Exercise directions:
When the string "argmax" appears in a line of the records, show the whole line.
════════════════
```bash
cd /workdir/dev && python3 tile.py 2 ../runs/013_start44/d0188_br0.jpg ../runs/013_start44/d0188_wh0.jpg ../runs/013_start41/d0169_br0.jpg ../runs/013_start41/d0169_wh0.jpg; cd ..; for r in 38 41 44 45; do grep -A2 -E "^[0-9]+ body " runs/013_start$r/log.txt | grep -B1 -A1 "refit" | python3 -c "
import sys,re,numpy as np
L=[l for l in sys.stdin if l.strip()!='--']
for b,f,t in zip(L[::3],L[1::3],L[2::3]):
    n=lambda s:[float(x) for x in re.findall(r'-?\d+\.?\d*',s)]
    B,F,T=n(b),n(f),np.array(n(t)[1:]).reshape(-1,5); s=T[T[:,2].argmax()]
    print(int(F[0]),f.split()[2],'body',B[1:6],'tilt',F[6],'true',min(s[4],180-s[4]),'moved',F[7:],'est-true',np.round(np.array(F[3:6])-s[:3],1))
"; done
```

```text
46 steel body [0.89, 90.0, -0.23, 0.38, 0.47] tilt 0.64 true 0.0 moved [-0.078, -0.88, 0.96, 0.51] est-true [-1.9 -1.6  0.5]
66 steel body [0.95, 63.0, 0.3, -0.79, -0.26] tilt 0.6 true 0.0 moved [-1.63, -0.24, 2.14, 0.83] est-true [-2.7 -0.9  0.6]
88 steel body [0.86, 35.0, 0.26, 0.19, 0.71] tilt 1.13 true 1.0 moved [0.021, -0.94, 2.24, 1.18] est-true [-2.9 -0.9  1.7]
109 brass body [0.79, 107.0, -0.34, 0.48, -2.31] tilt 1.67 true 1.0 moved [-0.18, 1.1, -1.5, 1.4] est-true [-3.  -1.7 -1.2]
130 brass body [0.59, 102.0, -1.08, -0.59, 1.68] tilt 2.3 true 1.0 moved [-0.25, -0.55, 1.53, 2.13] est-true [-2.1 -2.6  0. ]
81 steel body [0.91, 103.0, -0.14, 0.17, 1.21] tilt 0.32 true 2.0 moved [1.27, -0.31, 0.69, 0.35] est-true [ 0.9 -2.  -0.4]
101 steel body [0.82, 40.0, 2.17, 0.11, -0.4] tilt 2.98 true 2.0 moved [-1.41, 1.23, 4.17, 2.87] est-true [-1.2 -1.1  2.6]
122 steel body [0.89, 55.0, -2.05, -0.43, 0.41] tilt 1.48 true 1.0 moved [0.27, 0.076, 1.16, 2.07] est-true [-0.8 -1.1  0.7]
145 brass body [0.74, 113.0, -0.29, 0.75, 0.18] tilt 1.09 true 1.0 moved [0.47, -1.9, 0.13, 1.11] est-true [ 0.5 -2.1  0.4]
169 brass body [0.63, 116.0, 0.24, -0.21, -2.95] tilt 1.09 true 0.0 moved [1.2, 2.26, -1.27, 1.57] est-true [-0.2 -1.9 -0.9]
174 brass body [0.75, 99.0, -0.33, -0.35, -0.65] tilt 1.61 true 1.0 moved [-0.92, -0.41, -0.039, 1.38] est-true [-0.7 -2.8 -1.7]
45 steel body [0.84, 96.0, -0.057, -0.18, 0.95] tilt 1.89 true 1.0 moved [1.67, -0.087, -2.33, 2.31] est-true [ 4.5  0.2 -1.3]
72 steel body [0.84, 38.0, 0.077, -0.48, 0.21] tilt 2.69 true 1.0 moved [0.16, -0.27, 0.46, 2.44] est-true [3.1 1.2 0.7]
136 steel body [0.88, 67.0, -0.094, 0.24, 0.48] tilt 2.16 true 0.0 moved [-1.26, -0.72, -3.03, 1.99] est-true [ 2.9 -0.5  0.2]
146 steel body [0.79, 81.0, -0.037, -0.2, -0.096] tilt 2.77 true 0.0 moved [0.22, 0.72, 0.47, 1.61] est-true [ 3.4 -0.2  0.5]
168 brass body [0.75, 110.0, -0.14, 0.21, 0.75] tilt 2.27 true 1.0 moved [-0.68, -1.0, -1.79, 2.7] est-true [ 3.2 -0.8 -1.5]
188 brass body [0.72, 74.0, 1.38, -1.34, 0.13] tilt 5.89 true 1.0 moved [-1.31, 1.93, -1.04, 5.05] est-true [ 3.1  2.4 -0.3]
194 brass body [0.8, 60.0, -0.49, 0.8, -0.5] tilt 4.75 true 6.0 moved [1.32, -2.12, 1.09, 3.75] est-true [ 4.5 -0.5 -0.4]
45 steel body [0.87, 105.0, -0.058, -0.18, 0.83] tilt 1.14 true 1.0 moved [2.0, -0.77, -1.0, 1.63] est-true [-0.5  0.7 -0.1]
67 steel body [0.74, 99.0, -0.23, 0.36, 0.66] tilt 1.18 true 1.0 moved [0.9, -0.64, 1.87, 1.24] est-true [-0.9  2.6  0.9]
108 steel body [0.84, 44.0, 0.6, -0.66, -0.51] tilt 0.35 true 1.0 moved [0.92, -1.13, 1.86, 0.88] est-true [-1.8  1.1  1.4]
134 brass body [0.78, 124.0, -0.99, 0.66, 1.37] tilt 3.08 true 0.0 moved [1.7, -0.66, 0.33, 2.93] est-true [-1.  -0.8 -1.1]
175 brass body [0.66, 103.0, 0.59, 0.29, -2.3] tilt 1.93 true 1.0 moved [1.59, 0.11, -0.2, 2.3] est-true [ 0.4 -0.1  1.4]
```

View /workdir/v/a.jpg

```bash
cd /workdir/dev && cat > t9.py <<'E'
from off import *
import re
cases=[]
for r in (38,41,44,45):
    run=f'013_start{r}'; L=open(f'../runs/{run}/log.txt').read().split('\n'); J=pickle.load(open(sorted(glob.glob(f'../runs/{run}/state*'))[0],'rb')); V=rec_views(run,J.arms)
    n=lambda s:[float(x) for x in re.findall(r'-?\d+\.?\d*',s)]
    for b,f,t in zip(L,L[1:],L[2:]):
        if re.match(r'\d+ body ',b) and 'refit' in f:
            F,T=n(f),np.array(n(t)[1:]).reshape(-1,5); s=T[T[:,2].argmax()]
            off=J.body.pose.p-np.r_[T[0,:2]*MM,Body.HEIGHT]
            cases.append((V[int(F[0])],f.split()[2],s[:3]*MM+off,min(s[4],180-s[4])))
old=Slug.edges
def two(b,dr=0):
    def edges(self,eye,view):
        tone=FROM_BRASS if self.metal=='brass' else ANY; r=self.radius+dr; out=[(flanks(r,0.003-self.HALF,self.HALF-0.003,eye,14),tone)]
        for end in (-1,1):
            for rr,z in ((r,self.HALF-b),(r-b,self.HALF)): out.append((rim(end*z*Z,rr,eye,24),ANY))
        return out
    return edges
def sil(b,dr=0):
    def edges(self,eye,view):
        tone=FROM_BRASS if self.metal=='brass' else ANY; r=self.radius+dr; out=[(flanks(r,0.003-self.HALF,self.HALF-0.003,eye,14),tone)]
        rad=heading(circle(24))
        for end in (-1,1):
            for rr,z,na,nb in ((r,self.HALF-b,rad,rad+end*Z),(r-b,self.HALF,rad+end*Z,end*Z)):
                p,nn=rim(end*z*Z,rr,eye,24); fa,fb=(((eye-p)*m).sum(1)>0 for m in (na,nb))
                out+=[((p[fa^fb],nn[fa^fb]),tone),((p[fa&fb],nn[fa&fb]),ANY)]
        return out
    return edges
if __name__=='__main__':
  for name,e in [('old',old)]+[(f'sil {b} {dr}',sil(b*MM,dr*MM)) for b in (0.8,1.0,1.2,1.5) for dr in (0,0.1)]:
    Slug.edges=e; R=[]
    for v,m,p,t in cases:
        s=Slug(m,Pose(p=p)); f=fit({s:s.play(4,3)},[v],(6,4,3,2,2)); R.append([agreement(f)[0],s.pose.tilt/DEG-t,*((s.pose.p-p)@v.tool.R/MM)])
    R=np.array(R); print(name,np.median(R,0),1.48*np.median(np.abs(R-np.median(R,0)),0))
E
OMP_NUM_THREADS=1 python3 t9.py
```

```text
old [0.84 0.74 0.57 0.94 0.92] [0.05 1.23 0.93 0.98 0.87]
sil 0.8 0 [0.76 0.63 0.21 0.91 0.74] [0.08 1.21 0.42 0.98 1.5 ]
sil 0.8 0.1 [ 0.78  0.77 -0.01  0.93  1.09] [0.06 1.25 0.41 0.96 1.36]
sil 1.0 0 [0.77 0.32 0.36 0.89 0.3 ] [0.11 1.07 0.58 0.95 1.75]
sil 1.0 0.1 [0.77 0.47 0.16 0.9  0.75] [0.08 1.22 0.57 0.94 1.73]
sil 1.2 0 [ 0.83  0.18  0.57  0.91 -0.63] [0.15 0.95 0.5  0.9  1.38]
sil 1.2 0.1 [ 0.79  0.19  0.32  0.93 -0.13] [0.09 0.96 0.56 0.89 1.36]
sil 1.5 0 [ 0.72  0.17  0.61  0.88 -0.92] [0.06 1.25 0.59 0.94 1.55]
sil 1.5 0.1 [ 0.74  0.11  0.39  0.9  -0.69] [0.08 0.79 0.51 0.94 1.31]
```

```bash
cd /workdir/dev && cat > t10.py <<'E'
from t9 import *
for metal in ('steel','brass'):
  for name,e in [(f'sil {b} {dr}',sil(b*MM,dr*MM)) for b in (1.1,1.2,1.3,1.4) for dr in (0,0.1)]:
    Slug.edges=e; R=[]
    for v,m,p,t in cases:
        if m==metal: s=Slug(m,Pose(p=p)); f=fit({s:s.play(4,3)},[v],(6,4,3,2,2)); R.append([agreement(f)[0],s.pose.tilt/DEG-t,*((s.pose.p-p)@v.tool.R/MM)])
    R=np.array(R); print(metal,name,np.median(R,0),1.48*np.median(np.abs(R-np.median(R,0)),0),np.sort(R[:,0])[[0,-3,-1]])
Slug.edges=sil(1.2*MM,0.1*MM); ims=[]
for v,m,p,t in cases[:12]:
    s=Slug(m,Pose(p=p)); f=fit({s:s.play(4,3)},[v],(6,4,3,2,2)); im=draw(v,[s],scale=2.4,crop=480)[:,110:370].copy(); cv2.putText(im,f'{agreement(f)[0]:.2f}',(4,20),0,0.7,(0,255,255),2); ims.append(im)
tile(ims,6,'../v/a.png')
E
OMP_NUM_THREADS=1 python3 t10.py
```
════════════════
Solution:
    B,F,T=n(b),n(f),np.array(n(t)[1:]).reshape(-1,5); s=T[T[:,2].argmax()]
            F,T=n(f),np.array(n(t)[1:]).reshape(-1,5); s=T[T[:,2].argmax()]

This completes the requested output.